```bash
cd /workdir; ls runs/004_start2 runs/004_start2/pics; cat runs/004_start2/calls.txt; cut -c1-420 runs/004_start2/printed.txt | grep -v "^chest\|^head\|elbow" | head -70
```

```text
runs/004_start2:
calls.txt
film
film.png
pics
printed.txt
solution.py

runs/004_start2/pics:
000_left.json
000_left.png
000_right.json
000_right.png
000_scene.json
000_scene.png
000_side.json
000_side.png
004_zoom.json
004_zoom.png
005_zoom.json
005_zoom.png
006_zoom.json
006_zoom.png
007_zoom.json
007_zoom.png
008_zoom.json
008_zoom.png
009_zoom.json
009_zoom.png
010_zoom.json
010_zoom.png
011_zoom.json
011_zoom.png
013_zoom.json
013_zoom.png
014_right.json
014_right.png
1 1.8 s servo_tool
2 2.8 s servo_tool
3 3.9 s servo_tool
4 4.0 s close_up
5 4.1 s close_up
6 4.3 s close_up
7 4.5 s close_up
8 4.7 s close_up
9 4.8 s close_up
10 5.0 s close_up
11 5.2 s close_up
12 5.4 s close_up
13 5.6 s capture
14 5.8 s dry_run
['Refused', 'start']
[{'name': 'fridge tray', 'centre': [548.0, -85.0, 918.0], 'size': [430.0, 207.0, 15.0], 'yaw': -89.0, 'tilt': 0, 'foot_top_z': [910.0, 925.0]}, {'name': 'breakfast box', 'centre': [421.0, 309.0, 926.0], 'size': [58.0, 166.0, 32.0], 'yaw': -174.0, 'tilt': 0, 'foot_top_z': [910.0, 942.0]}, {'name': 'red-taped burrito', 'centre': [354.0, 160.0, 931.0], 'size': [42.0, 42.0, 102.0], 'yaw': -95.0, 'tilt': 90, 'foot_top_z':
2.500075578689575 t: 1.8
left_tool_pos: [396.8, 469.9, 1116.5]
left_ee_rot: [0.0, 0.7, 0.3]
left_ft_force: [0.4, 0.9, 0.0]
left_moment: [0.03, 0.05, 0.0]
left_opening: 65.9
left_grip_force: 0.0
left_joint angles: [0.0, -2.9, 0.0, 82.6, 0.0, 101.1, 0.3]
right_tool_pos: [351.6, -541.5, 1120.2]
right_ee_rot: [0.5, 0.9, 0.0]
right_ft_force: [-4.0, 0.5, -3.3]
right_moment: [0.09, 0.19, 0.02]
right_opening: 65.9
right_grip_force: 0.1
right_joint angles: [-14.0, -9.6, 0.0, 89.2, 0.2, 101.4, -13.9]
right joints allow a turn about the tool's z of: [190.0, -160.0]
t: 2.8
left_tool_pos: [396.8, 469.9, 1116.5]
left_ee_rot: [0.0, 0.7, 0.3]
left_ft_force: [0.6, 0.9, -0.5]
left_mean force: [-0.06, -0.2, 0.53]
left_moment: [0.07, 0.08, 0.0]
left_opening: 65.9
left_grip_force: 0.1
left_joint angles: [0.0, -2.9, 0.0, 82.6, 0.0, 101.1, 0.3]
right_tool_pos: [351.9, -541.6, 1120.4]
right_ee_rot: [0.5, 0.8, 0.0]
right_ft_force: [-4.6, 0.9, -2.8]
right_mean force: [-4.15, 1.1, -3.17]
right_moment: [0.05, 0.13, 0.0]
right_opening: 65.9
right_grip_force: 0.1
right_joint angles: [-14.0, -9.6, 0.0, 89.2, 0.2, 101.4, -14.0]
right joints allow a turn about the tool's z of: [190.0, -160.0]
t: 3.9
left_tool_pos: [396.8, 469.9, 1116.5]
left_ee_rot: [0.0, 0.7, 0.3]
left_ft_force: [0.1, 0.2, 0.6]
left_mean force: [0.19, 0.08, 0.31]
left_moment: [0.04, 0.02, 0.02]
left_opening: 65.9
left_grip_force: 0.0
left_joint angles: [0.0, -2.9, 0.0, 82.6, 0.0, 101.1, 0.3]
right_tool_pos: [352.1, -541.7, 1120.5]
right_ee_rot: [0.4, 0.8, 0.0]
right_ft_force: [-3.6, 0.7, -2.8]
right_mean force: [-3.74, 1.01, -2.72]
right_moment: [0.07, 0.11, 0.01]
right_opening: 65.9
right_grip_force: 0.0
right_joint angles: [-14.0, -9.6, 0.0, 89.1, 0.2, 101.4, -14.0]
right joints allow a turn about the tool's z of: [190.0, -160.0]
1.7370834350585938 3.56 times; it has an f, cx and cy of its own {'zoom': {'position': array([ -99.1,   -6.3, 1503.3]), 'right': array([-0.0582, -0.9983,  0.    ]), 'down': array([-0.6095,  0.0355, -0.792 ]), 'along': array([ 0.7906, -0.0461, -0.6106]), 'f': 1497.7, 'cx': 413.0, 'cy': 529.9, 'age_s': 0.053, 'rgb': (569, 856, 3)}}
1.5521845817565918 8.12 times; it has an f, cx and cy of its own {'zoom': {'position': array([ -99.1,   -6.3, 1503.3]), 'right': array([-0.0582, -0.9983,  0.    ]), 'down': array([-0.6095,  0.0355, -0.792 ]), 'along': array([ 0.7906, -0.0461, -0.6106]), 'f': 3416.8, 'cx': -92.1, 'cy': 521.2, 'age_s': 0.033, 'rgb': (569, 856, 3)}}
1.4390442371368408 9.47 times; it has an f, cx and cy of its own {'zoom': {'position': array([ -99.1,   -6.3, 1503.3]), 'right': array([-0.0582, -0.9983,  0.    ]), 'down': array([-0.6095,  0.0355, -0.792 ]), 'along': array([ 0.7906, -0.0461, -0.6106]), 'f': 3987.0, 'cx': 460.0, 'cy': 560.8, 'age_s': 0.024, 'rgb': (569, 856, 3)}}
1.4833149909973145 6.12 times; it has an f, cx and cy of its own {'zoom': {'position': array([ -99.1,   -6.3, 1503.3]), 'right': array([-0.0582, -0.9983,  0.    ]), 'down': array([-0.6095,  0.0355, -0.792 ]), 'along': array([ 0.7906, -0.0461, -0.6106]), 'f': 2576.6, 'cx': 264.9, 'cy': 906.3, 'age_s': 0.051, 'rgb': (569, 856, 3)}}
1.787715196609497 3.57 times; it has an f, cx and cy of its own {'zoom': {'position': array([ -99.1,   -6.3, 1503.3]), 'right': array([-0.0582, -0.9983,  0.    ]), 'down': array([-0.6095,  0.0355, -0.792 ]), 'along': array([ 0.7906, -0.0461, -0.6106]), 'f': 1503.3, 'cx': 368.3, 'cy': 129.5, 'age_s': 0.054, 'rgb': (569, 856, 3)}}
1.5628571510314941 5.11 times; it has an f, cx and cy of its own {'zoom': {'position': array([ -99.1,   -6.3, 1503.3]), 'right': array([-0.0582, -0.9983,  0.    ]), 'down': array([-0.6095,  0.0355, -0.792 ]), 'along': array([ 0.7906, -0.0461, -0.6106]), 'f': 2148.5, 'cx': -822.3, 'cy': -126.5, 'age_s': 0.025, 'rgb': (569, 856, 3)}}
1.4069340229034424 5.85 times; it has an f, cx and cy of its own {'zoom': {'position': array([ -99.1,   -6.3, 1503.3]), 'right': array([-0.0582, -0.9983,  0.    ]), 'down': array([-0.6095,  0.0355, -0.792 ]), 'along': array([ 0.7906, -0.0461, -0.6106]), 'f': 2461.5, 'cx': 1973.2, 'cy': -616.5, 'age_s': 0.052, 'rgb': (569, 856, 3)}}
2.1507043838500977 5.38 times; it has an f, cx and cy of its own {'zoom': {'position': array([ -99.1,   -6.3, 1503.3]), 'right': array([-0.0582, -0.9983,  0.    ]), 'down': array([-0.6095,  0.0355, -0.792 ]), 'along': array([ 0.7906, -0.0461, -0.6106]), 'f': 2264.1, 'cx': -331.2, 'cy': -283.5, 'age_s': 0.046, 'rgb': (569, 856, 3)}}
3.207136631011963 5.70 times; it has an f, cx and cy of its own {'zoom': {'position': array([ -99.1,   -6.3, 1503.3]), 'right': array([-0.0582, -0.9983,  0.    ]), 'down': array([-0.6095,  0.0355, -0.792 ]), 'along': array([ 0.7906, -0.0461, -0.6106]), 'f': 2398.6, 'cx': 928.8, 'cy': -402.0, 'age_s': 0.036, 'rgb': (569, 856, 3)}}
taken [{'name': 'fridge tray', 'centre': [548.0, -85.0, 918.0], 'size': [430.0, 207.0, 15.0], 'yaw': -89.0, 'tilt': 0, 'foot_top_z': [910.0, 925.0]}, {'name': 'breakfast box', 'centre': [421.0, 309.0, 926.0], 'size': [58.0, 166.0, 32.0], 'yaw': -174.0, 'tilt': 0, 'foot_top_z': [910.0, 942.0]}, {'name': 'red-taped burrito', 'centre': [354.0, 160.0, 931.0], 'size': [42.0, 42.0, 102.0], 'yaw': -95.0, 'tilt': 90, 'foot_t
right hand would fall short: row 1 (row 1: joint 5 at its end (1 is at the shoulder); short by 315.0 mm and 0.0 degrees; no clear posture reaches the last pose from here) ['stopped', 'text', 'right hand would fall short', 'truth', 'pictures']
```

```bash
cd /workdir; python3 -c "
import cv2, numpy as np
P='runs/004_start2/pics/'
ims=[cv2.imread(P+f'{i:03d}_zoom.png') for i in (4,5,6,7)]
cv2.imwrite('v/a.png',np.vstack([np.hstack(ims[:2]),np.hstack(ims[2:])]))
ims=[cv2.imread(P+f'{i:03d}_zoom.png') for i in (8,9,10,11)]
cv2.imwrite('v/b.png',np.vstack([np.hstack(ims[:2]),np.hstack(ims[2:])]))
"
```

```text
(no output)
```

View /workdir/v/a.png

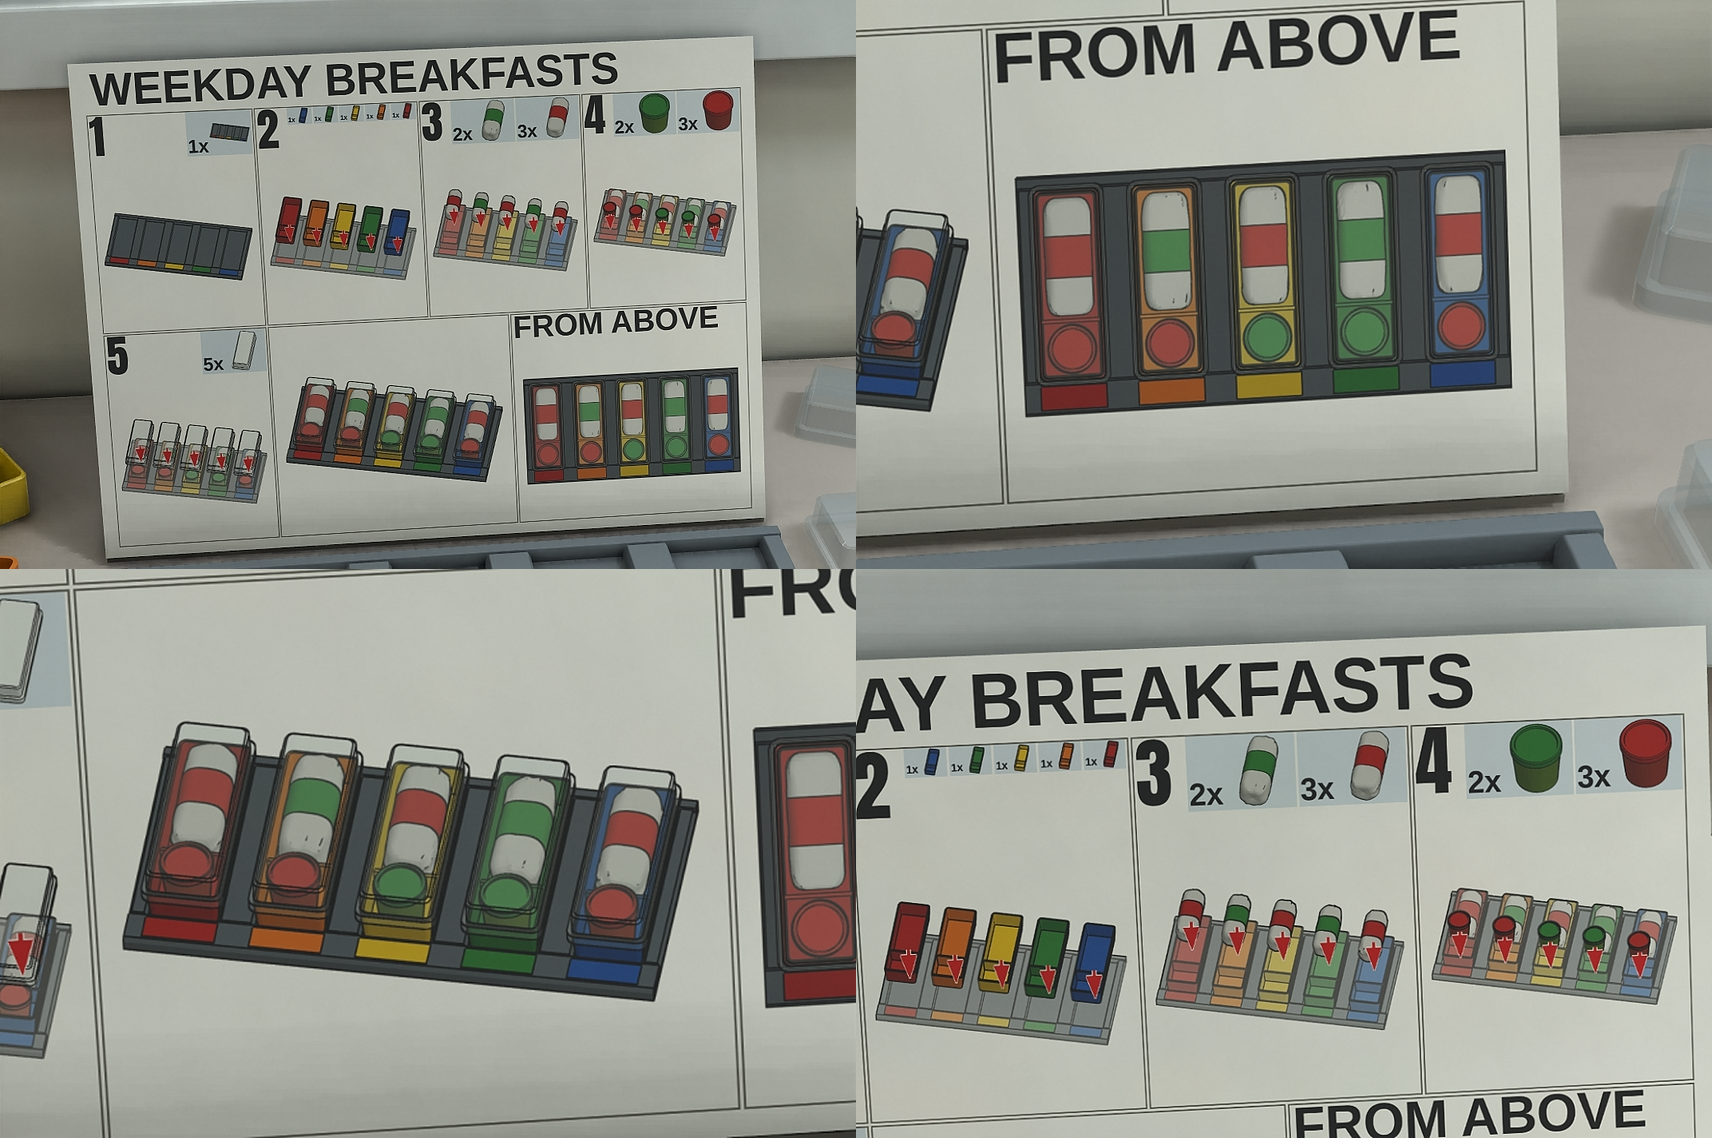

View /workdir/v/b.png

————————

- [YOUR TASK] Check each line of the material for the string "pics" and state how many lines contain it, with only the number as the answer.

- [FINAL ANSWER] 4